China–Gabon relations refer to the foreign relations between China and Gabon. On December 9, 1960, China (as the Republic of China in Taipei) established diplomatic relations with Gabon. Gabon switched recognition to the People's Republic of China in Beijing on April 20, 1974.

Gabon adheres to the One China policy where it recognizes the People's Republic of China as the sole legitimate government of China and does not recognize the legitimacy of the Republic of China.

== History ==
In the early 20th century, Chinese people migrated to Gabon from provinces such as Zhejiang in southeastern China.

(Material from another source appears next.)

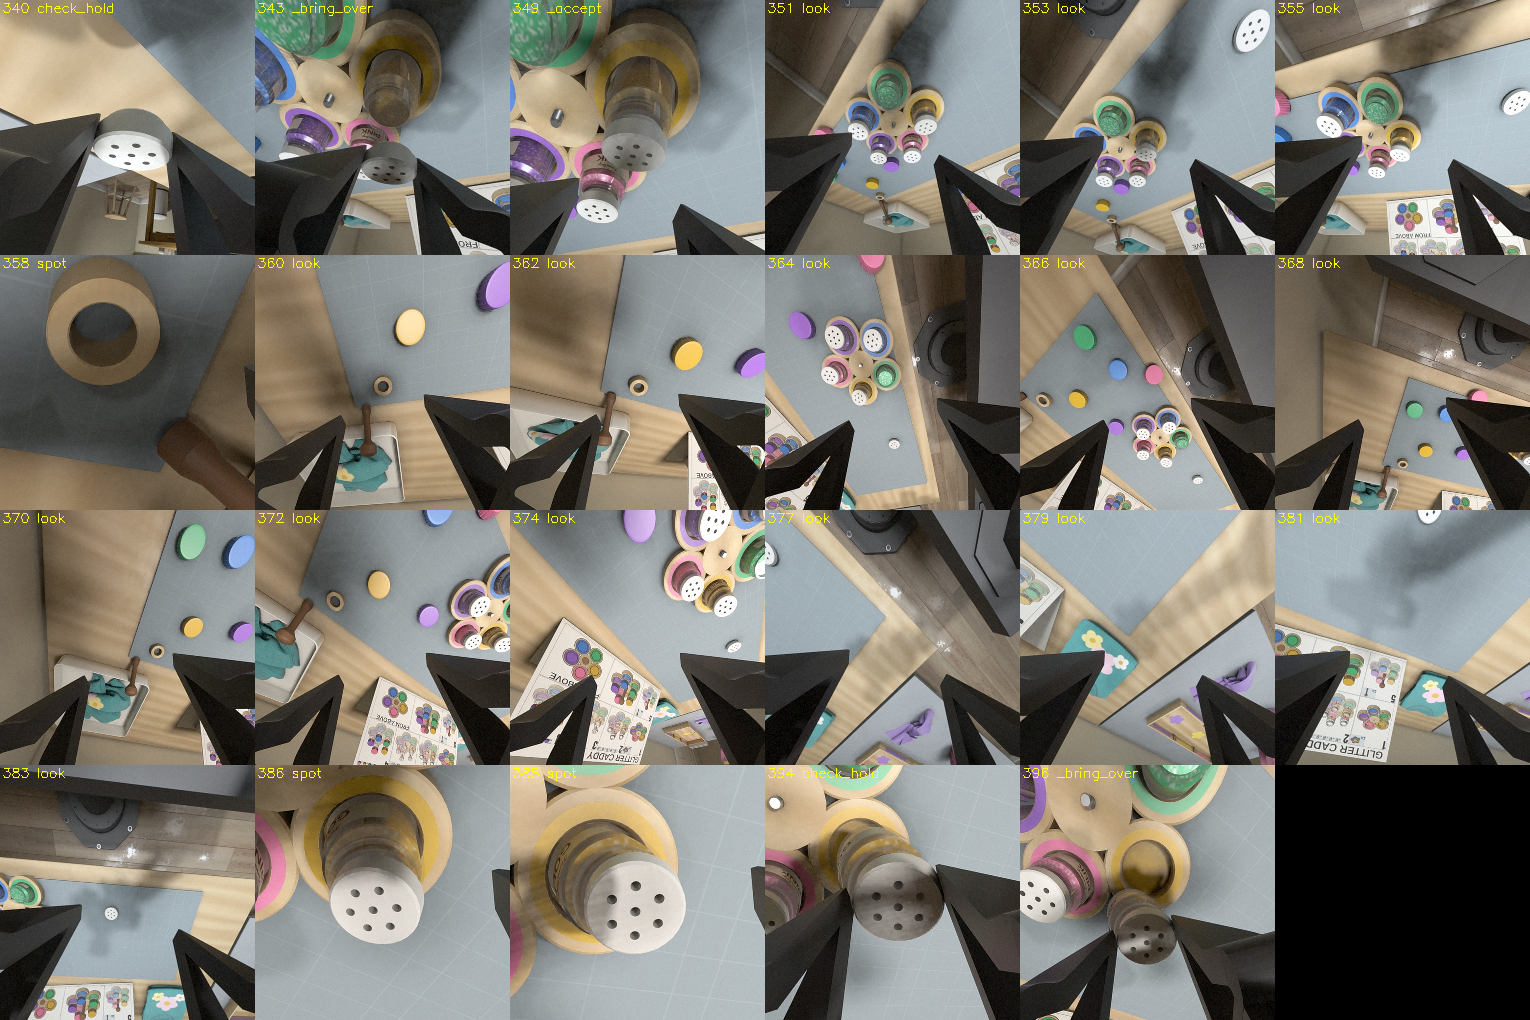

On August 17, 1960, when Gabon gained independence, Premier Zhou Enlai of the People's Republic of China sent a congratulatory message. On the same day, Foreign Minister Chen Yi announced that the government of the People's Republic of China recognized the Republic of Gabon. However, Gabon did not immediately establish diplomatic relations with the People's Republic of China. Instead, on December 9, 1960, it established diplomatic relations with the government of the Republic of China, which had retreated to Taiwan. In 1971, at the 26th United Nations General Assembly, Gabon's representatives even opposed the People's Republic of China's joining the United Nations.

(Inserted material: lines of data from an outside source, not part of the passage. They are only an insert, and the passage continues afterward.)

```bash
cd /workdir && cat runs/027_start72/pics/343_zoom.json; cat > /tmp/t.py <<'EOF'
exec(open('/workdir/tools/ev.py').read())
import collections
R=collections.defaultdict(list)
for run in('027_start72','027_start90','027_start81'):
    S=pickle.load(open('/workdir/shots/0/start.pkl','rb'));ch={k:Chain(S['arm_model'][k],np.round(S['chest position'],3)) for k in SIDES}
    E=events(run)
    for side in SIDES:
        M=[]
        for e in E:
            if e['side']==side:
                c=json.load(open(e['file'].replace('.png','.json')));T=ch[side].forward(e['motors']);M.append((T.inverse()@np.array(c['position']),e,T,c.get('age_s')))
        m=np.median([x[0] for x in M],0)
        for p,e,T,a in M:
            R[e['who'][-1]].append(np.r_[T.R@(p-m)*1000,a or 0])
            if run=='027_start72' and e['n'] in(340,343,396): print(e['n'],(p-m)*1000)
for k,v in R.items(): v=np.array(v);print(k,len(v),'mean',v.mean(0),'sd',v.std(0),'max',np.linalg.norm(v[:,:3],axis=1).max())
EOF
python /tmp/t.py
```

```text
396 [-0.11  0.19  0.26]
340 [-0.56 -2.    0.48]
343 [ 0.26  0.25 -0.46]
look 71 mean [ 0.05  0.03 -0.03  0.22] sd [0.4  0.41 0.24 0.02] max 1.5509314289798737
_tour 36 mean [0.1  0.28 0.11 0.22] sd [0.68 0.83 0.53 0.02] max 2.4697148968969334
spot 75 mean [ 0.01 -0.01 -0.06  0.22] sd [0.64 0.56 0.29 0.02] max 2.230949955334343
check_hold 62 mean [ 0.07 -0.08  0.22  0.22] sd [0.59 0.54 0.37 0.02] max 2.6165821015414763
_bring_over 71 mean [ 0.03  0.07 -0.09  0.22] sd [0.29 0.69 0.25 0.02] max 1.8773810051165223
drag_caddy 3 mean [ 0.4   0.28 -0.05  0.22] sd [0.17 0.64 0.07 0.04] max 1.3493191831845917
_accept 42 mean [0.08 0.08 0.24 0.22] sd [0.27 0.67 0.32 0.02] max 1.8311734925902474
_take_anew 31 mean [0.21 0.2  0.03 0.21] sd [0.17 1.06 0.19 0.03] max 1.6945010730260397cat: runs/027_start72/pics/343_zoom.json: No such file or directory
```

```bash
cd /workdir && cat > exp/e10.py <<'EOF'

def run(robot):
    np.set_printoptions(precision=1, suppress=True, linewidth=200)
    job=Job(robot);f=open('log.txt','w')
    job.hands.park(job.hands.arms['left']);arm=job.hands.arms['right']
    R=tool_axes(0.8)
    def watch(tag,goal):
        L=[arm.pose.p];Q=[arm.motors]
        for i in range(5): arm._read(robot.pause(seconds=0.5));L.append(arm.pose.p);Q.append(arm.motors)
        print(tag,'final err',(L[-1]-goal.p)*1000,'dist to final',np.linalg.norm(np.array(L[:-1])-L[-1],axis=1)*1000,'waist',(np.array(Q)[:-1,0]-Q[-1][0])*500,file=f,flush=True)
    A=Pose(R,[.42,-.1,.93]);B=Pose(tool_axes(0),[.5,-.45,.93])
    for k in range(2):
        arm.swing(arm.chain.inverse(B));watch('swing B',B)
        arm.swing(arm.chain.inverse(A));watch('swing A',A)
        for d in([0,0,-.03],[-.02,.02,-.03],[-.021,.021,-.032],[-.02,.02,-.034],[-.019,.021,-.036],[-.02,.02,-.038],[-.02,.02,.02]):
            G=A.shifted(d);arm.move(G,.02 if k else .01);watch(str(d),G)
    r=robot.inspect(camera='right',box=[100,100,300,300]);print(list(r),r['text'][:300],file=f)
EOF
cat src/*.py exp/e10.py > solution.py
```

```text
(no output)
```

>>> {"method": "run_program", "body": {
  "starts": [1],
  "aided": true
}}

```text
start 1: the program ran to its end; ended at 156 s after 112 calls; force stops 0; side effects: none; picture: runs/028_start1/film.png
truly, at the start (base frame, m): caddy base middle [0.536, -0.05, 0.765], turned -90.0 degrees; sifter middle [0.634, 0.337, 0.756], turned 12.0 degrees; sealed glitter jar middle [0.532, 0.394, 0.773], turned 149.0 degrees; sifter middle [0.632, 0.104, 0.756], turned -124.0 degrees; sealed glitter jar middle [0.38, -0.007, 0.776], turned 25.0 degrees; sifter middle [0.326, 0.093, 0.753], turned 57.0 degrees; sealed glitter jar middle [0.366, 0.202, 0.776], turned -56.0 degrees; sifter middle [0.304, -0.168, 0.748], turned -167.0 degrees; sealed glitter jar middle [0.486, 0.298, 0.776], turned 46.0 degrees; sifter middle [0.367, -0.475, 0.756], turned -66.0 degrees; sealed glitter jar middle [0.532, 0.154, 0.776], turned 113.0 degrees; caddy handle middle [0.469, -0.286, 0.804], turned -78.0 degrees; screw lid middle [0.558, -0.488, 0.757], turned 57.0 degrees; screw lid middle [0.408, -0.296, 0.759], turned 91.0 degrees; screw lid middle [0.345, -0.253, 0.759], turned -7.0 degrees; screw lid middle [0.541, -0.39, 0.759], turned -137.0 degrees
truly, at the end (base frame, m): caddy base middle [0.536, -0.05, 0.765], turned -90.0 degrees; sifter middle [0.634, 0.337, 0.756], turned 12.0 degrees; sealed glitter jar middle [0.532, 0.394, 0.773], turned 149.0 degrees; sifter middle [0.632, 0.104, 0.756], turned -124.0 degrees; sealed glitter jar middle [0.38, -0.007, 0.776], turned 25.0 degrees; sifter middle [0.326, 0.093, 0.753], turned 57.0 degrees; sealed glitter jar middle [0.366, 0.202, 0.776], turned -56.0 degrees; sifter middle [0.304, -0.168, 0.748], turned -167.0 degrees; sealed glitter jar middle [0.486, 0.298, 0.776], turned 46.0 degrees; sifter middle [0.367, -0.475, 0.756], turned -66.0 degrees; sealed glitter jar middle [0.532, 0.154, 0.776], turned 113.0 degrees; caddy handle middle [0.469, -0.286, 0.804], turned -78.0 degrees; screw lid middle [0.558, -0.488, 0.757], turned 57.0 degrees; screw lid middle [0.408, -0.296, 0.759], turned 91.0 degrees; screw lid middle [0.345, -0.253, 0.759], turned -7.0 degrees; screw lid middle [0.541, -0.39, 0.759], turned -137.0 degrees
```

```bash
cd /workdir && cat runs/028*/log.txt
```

Despite this, after 1972, the Gabonese government began to strengthen its diplomatic relations with the government of the People's Republic of China, and finally severed diplomatic relations with the government of the Republic of China on March 30, 1974. On April 20 of the same year, the Chinese government appointed Wang Peng, the ambassador extraordinarily and plenipotentiary to Mauritania, as its plenipotentiary representative to Gabon, and signed a Joint Communique in Libreville with Gabonese government representative and Minister of Foreign Affairs and Cooperation of the Presidential Palace, Dokwatsege, announcing the establishment of diplomatic relations between the two countries. Since then, bilateral relations have developed smoothly and friendly. On June 30, 1974, Dokwatsege led a friendly delegation from the Gabonese Republic to visit China. On October 4, Gabonese President El Hadj Omar Bongo and his wife paid a state visit to China and met with Mao Zedong, Chairman of the Chinese Communist Party. During the visit, the two sides signed the China-Gabon Economic and Technical Cooperation Agreement and the Trade Agreement, and issued a press release. Since then, until his death in 2009, Omar visited the People's Republic of China ten times and attended the Beijing Summit of the Forum on China-Africa Cooperation and the opening ceremony of the Beijing Olympic Games. In February 2004, President Hu Jintao visited Gabon. El Hadj Omar Bongo personally went to the Libreville International Airport to greet him. Hu Jintao thus became the first top leader of the People's Republic of China to visit Gabon. After Omar's death, Hu Jintao also sent a message of condolences to the Gabonese government and appointed Vice Premier Zhang Dejiang as a special envoy to attend Omar's funeral.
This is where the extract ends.